En Guerre s’inscrit dans la même veine sociale et engagée que La loi du marché, la dernière collaboration entre Stéphane Brizé et Vincent Lindon. Mais alors que l’acteur incarnait un homme qui subissait passivement le déclassement social dans leur précédent film, son personnage mène cette fois-ci haut et fort la lutte syndicale contre la fermeture de son usine.
L’immersion est impressionnante, brutale, saisissante. La limite entre la fiction et le documentaire est ténue, tant les acteurs (professionnels ou non) rendent chaque situation plus réaliste.

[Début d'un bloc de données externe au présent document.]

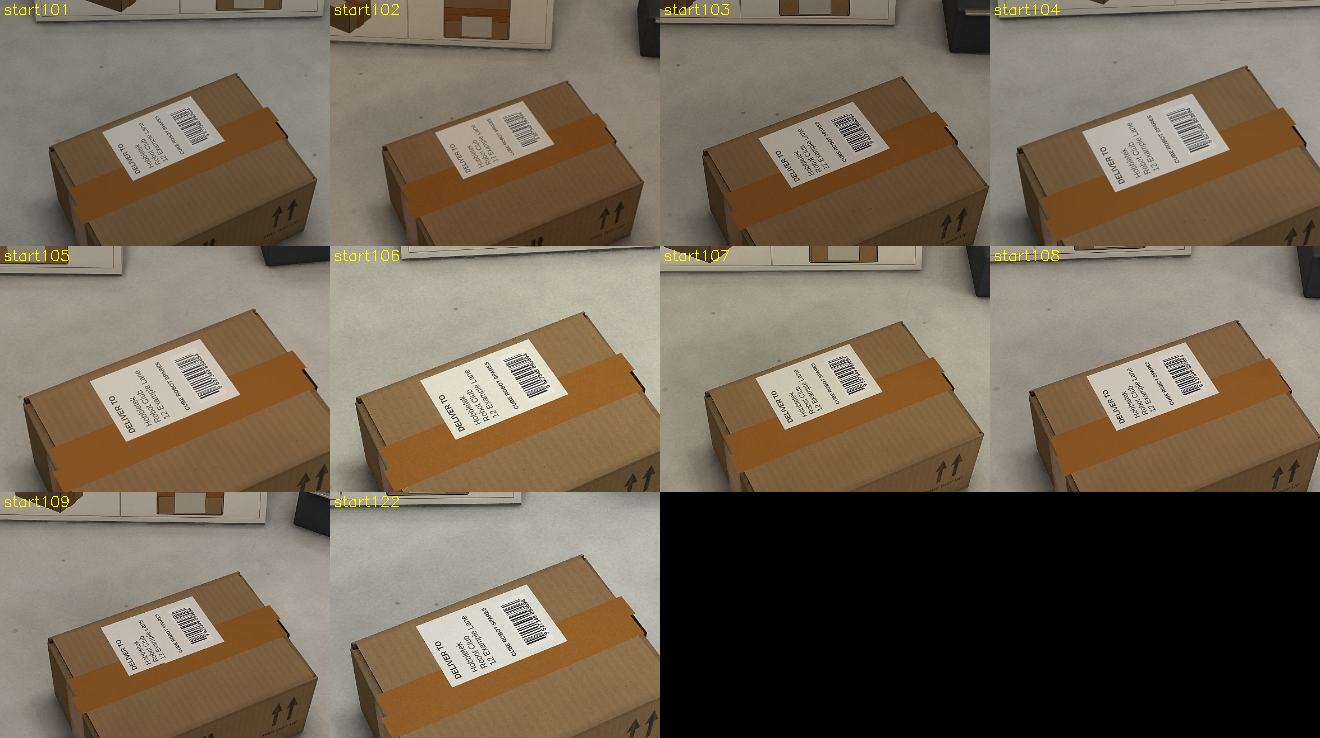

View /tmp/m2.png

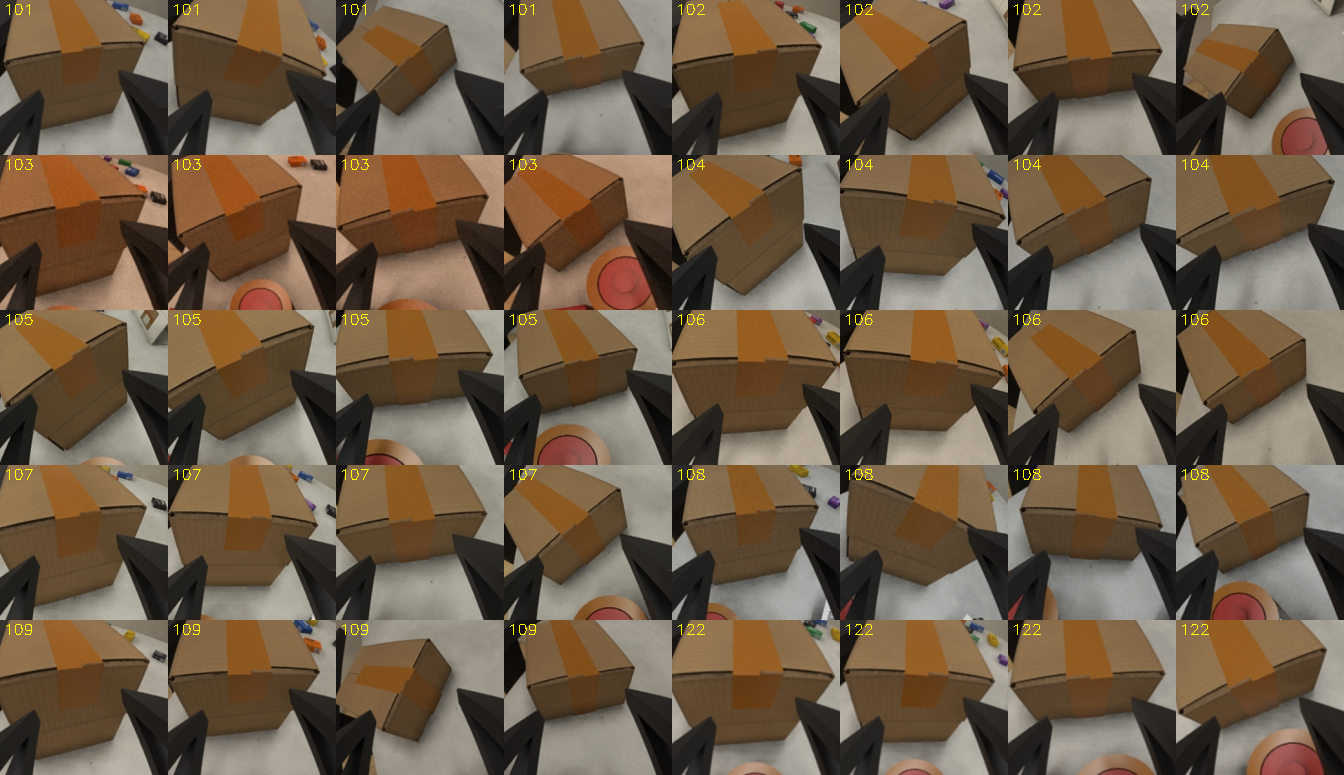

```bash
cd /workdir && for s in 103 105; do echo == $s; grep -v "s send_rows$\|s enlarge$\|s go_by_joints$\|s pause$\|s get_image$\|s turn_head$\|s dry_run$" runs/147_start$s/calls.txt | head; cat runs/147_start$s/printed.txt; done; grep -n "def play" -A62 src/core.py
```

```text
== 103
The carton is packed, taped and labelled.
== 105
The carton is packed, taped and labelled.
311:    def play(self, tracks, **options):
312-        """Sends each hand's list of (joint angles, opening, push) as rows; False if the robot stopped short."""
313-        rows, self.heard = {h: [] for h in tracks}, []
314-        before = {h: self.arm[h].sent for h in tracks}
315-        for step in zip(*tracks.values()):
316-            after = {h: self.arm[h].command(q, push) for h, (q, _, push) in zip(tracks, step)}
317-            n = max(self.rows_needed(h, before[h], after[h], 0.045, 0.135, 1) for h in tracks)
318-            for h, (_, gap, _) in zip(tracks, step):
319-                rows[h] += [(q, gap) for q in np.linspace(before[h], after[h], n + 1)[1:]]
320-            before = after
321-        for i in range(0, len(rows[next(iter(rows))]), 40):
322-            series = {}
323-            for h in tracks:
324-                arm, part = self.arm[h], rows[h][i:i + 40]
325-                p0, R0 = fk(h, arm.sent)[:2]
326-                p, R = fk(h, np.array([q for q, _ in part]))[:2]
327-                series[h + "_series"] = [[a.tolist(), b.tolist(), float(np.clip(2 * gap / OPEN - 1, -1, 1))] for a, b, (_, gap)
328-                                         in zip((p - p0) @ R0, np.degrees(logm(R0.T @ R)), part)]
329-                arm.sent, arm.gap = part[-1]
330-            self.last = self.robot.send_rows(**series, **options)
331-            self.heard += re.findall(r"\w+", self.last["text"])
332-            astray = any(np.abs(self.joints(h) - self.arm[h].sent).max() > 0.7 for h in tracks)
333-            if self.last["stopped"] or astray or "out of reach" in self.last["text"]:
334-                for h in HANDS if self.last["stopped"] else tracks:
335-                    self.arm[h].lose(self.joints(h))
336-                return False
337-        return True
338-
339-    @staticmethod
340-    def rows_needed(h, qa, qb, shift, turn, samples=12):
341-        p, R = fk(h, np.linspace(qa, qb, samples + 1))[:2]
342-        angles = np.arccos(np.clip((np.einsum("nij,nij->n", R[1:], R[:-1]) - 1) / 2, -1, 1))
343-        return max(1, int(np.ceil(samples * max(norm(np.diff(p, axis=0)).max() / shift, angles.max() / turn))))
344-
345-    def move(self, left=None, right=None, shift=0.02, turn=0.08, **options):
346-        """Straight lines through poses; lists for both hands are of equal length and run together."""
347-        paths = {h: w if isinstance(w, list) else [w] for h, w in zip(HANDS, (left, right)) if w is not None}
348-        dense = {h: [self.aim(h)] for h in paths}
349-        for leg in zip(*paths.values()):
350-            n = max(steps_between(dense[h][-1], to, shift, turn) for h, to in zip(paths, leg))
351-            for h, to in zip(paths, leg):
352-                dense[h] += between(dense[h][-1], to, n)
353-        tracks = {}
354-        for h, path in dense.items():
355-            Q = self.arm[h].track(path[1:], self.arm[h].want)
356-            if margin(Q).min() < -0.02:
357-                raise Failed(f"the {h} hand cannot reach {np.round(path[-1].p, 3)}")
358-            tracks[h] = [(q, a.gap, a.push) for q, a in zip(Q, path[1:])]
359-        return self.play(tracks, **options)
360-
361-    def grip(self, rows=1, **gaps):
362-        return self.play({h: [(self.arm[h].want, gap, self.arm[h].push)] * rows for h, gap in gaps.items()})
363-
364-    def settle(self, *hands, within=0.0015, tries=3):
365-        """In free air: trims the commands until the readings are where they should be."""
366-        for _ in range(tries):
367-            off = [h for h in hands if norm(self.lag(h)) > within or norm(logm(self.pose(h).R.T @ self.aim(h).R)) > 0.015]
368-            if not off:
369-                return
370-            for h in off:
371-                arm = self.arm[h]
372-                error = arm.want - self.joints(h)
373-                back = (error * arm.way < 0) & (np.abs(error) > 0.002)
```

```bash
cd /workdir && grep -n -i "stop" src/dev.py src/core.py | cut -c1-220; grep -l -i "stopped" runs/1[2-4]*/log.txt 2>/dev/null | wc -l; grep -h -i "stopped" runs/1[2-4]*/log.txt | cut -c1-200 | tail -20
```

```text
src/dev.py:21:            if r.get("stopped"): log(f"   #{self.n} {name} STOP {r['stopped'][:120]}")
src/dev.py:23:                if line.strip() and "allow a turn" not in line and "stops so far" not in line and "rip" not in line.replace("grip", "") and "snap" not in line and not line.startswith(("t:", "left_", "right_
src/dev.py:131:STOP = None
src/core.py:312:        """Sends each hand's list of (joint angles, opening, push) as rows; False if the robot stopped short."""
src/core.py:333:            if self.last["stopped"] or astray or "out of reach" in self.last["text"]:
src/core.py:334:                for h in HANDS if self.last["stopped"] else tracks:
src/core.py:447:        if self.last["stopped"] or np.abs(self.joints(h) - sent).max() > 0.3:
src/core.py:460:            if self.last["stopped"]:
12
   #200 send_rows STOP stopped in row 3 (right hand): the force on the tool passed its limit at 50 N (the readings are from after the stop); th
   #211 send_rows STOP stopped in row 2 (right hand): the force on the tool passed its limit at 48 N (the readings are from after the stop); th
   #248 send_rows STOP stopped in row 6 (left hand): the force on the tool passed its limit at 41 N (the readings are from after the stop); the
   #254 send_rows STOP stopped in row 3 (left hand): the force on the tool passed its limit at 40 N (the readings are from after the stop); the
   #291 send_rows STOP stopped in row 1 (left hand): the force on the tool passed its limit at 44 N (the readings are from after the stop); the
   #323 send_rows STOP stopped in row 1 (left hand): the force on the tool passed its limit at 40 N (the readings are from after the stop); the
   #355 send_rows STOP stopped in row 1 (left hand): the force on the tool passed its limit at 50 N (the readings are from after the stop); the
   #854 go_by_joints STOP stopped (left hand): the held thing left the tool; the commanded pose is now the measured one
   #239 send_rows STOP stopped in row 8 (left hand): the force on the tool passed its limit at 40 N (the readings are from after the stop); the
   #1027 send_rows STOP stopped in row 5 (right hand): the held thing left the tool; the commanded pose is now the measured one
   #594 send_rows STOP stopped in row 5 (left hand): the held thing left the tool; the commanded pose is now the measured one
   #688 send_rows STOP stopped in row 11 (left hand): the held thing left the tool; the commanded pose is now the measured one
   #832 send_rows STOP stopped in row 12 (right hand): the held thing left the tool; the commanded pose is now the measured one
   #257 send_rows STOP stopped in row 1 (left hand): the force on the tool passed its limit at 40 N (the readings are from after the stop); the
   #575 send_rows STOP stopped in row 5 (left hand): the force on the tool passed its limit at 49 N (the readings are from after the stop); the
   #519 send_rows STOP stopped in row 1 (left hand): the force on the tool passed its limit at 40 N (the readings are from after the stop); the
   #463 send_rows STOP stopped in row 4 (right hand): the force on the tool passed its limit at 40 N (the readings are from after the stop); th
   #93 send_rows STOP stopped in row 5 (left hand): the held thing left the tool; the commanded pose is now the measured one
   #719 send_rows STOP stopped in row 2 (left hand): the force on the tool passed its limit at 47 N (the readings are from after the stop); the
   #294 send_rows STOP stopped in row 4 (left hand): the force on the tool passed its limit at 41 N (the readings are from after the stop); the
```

Les manifestations, les occupations d’usine, les délogements par les CRS, les vives discussions entre groupes syndicaux ou les confrontations face aux représentants patronaux, tout est d’une confondante et parfois perturbante justesse.
En plaçant sa caméra au cœur du conflit, Brizé en fait un personnage muet qui assisterait sans un mot, mais sonné, à ces semaines de combat. Portant un regard acéré sur la casse sociale liée à la désindustrialisation, il livre un cinéma vérité incisif et pointe du doigts les excès d’un capitalisme écœurant de cynisme.
On peut cependant apporter un bémol et souligner que le réalisateur pousse un peu loin l’inhumanité totale des patrons de l’usine. En Guerre étant une fiction, le scénario peut à sa guise charger la barque pour faire des dirigeants les plus grands des salauds, sans aucun sens moral ni sensibilité. C’est certainement le cas de beaucoup de tycoon de multinationales, mais ici les représentants de la firme sont tous identiquement des enflures, aucun ne fait jamais preuve ne serait-ce que d’une once de compassion.
Cela dit, En Guerre reste une fiction. Cette forte caractérisation de la partie adverse renforce le poids dramatique du combat des ouvriers pour sauver leurs emplois, lui offrant un antagonisme fort et incarné (oui, on a vraiment envie de baffer le board de Perrin Industrie). Mai au final, c’est lorsque que les deux courants syndicaux s’opposent sur la méthode à employer que le film creuse vraiment les problématiques humaines et sociales, au cœur desquelles émerge la notion de l’individu face au groupe.
En Guerre y affirme son statut de docu-fiction admirablement bien bâti, s’appuyant sur une mise en scène heurtée et bruyante, parfois éreintante, à peine adoucie par quelques respirations dans la vie privée du principal protagoniste.
Brizé crée ainsi tout au long du film les conditions d’un final choc et choquant qui laisse son spectateur groggy. Un film en colère.